To answer your original question, it’s just depressing to me. I don’t know how to navigate that world anymore. I was on the music internet since I was twelve, so there was probably fifteen years of me meeting people and just being enthusiastic about shit - Oh, you like these weird Rap-A-Lot tapes? I don’t know anybody in my real life who does this, we’re friends now! I made lifelong friends in that like 2003-2006 blog wave, and now it’s hard to deal with the motives of people in that world. Are you excited about this obscure thing, or are you climbing the ladder? Or maybe you’re not climbing the ladder, you’re doing some weird echo of climbing the ladder for… Twitter… bragging rights? It’s not even a professional thing? That shit’s fucked.

Hip-hop on the whole is in a really bad place spiritually right now. Obviously it’s always been very much a genre for capitalism, but the way people engage it now… I always use the example of Grand Puba wearing Tommy Hilfiger, where the whole thing was that black kids weren’t supposed to wear Tommy Hilfiger and so he was like fuck that, I’m going head-to-toe Tommy Hilfiger. Or like the Lo-Life stuff, where they decided they were just gonna jack all the Polo. They literally would just go into the shop and walk out with a rack of Polo. It was capitalist, but antagonistically so. But now, if hip-hop engages with fashion, it’s like I wanna sit next to Anna Wintour. It should be like fuck Anna Wintour!

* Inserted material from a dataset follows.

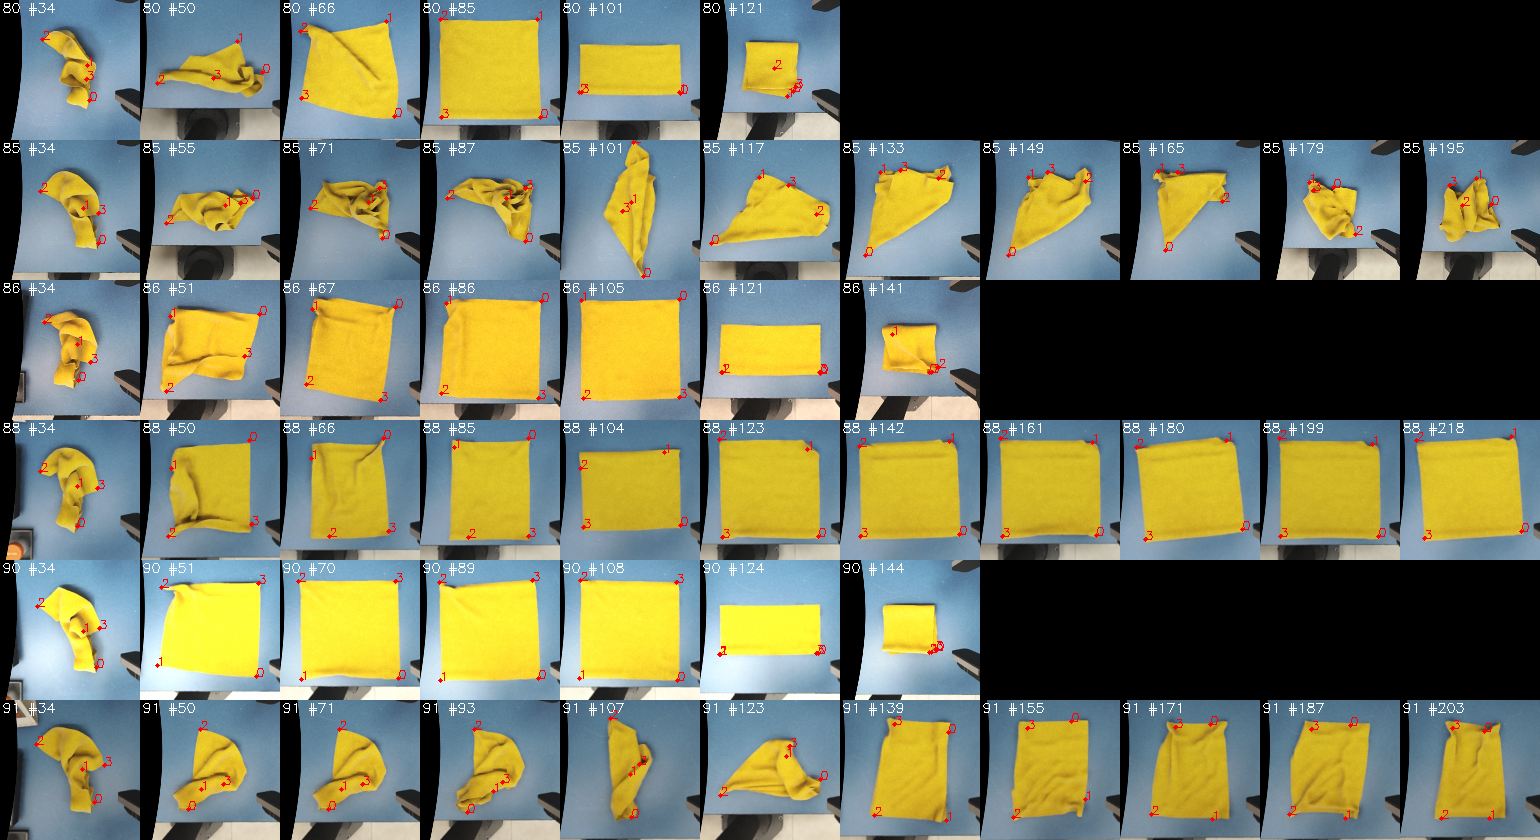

And also, I’m old. So much of what I’m saying is colored by the lens of I’m a thirty-five-year-old man right now. Sometimes I wonder why I even have opinions about, like, the new Travis Scott record right now. It’s almost embarrassing to care. Like I think about when I was fifteen, and if some dude who was thirty-five was like I don’t like Outkast I’d be like fuck you dawg, how do you even know who Outkast is? I don’t think anybody over thirty even knew any of the music I listened to. Maybe the senior editor at The Source or something.

Totally, I even struggle with that. I can’t imagine a human who would, or should, care what I have to say about Thouxanbanfauni.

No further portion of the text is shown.